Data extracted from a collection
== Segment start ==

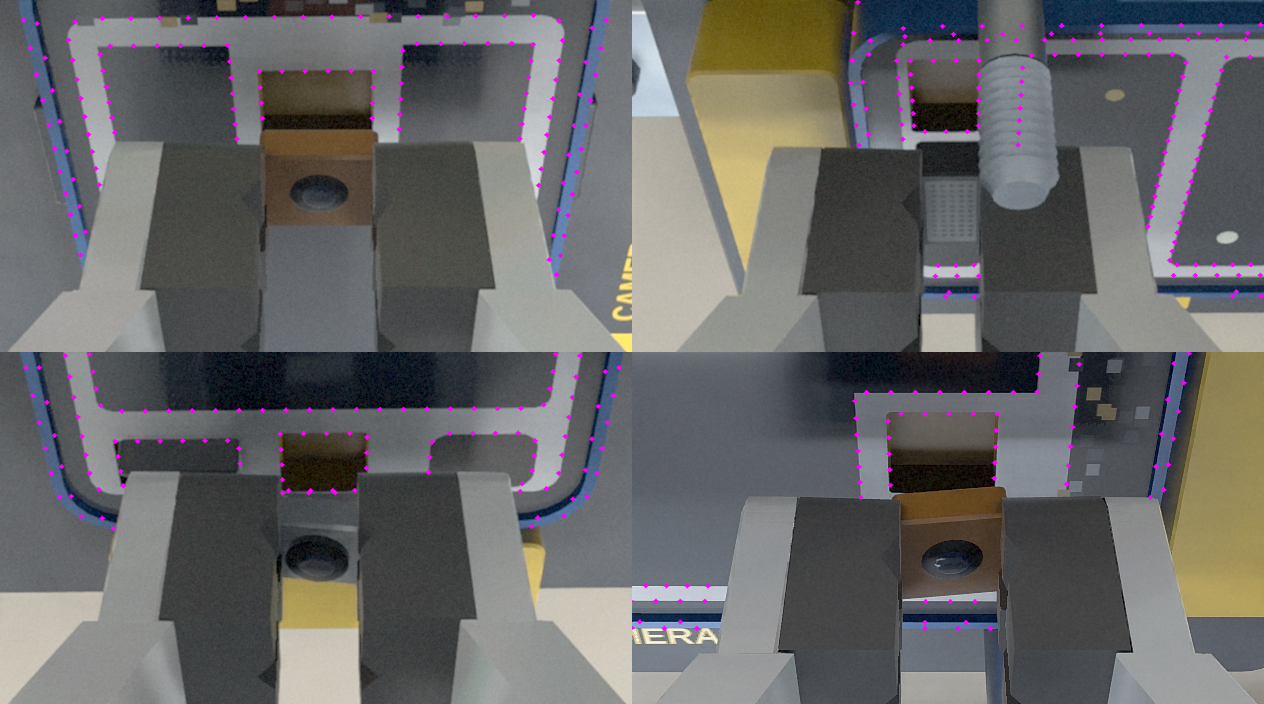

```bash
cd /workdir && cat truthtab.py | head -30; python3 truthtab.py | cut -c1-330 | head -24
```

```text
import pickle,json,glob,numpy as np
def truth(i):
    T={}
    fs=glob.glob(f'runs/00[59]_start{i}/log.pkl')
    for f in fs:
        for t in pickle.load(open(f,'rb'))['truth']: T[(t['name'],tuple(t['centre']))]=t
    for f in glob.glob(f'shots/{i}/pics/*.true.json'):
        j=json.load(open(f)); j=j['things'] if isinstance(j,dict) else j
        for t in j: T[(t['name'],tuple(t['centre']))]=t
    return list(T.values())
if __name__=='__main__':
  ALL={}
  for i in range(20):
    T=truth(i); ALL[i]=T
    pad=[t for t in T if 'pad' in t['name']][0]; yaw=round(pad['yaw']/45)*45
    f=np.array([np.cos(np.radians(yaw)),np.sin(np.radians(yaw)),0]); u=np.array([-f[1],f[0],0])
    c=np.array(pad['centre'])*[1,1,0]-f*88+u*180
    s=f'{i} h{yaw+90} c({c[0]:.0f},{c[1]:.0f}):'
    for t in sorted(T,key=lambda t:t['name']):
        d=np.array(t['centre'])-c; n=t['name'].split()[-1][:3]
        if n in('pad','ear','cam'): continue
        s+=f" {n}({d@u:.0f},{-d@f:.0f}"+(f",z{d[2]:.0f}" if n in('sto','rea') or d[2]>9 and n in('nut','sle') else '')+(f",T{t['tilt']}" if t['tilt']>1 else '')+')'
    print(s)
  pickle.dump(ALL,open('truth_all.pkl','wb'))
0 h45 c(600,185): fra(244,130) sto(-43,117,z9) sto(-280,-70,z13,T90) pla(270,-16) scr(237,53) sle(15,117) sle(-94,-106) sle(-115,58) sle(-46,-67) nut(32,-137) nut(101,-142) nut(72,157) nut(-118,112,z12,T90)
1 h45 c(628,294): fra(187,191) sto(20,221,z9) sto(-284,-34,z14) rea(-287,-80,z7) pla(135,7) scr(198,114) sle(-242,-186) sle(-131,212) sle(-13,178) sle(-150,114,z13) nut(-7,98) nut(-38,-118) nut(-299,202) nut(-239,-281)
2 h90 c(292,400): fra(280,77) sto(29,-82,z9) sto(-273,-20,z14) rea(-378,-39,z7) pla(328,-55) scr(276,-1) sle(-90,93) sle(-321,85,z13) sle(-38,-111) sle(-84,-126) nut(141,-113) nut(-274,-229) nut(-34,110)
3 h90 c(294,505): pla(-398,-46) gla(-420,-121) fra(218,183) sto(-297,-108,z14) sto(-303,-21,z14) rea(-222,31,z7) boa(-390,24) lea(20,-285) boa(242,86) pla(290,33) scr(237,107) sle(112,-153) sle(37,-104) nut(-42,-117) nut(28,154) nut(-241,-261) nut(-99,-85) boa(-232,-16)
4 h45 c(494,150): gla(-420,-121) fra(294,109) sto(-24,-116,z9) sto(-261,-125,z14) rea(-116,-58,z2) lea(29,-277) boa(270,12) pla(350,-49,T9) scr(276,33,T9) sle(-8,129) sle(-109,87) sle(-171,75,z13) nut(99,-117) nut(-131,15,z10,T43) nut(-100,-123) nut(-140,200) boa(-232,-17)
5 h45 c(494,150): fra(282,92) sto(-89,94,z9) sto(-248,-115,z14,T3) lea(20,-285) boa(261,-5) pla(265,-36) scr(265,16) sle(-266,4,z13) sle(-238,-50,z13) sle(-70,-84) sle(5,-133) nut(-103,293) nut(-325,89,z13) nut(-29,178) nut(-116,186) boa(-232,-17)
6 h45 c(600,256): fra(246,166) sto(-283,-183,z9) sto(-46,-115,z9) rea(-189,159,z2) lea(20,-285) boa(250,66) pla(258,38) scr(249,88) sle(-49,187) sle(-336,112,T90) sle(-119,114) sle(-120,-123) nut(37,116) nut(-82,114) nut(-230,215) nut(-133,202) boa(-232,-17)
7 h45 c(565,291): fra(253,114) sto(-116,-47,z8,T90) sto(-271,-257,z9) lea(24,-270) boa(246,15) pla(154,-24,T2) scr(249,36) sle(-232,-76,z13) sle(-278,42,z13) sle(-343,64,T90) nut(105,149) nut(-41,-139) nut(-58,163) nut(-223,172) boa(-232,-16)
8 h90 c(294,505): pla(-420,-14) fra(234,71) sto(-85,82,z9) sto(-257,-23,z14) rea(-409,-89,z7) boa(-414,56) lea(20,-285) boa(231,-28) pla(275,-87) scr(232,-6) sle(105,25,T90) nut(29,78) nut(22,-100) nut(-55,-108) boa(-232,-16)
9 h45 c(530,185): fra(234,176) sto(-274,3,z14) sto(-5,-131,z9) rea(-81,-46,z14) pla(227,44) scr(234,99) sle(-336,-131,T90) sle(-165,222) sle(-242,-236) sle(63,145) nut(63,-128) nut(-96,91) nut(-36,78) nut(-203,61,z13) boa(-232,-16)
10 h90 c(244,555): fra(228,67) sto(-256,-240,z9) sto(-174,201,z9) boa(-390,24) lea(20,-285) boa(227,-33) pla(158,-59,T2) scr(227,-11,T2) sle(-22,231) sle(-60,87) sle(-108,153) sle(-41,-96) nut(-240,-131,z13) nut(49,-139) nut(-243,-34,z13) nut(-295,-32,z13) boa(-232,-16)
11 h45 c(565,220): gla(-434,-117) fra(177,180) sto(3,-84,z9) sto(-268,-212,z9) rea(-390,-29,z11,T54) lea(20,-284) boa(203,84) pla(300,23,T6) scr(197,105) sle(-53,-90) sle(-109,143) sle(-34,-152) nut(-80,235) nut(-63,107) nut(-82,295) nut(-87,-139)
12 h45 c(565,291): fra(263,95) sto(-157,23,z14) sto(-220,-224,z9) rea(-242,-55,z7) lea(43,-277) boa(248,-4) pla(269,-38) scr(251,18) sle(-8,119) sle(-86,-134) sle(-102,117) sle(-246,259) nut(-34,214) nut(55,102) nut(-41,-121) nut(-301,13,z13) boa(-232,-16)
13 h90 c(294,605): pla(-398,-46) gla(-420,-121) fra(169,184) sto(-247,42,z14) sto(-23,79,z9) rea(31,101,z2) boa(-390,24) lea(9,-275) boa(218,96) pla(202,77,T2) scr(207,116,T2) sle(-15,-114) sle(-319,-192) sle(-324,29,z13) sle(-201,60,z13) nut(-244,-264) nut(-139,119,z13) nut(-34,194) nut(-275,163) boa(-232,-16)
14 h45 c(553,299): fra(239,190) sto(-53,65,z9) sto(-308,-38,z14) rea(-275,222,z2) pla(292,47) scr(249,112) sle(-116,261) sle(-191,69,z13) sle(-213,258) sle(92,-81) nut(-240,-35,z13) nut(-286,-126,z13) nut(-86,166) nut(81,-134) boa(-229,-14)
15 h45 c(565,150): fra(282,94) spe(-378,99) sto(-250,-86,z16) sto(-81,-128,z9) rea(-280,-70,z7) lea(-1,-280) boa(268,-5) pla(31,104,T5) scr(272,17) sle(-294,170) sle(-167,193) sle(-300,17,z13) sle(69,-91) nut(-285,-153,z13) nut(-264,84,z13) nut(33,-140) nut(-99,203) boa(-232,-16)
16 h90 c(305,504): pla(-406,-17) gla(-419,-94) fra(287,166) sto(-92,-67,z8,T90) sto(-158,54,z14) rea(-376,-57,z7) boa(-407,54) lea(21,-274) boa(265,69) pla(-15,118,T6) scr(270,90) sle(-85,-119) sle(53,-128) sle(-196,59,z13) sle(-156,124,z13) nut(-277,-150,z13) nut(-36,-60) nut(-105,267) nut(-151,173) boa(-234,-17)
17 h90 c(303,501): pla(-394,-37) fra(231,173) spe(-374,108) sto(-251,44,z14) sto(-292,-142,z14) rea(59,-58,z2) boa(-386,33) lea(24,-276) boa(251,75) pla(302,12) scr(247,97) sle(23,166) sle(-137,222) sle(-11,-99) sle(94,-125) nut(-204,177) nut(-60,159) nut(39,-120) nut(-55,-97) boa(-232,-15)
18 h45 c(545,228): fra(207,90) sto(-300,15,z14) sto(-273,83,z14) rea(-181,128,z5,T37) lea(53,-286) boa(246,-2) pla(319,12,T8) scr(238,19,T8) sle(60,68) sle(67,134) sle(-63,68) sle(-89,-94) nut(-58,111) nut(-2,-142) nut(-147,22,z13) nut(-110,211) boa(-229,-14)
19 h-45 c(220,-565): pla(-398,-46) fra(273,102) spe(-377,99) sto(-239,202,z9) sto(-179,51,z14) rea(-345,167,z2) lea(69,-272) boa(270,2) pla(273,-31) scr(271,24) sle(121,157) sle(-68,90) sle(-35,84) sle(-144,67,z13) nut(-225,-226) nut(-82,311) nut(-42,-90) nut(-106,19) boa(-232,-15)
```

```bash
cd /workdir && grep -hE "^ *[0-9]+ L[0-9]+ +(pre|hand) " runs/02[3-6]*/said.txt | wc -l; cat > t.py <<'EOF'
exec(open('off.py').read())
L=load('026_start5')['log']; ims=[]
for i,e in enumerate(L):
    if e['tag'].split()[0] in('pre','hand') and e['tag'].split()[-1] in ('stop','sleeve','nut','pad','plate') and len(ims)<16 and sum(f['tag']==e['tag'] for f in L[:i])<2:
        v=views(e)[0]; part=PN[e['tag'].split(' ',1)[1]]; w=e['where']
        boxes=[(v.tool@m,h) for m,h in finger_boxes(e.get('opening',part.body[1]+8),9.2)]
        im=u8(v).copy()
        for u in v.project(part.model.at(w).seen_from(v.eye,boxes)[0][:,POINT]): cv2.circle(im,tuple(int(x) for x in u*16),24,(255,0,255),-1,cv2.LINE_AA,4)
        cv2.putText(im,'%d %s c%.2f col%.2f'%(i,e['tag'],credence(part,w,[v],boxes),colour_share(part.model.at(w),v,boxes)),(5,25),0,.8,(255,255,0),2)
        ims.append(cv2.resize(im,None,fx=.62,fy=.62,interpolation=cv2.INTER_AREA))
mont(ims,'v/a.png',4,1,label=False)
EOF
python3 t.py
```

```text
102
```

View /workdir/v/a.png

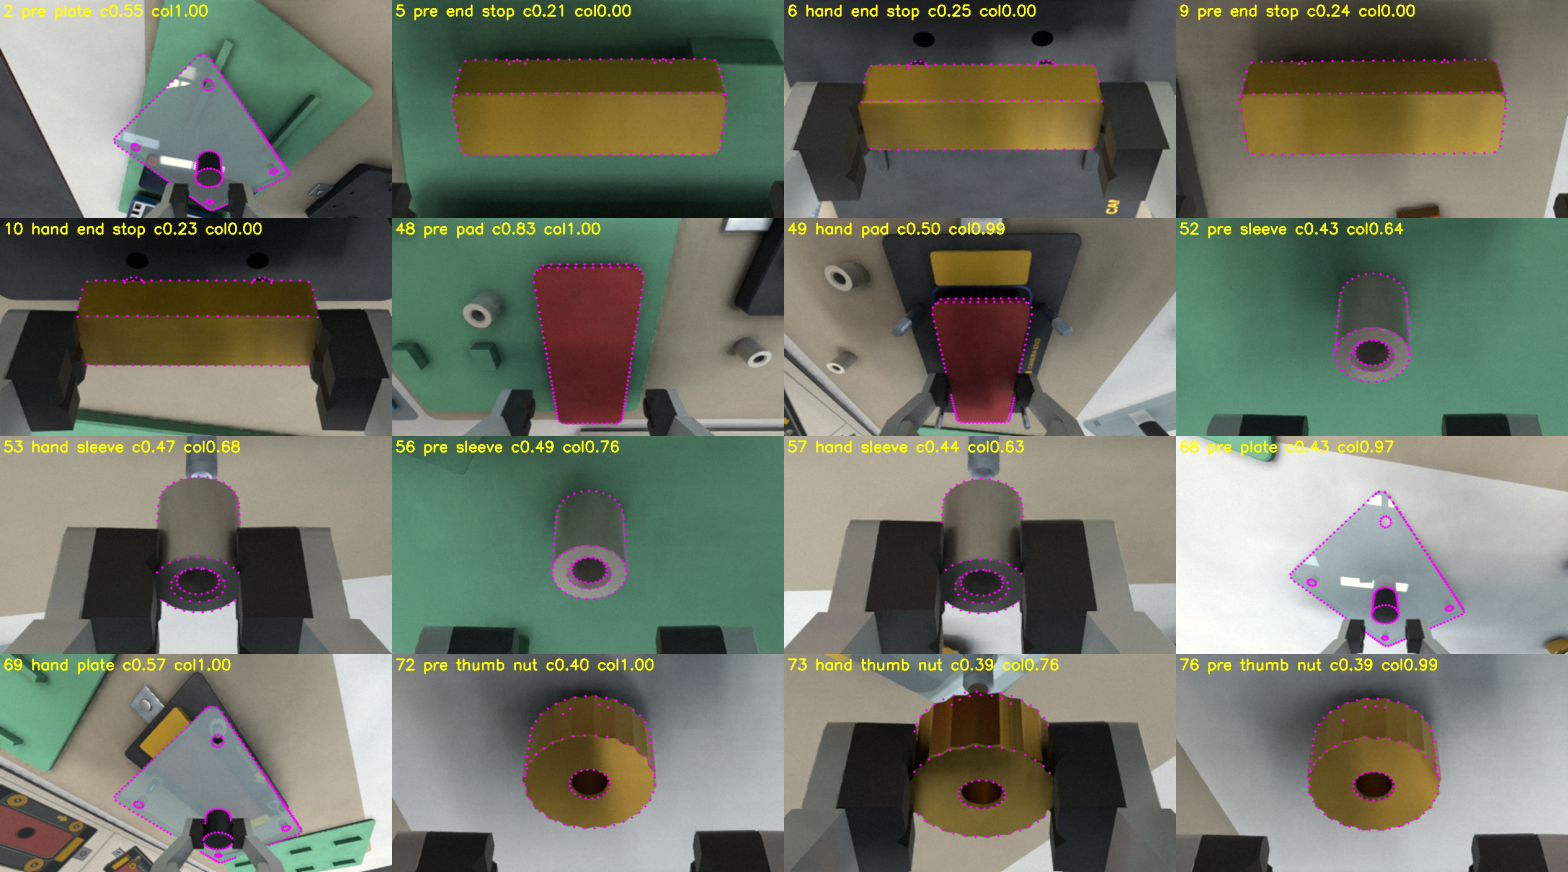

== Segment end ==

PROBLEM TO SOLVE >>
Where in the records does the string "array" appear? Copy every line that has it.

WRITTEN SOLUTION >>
    f=np.array([np.cos(np.radians(yaw)),np.sin(np.radians(yaw)),0]); u=np.array([-f[1],f[0],0])
    c=np.array(pad['centre'])*[1,1,0]-f*88+u*180
        d=np.array(t['centre'])-c; n=t['name'].split()[-1][:3]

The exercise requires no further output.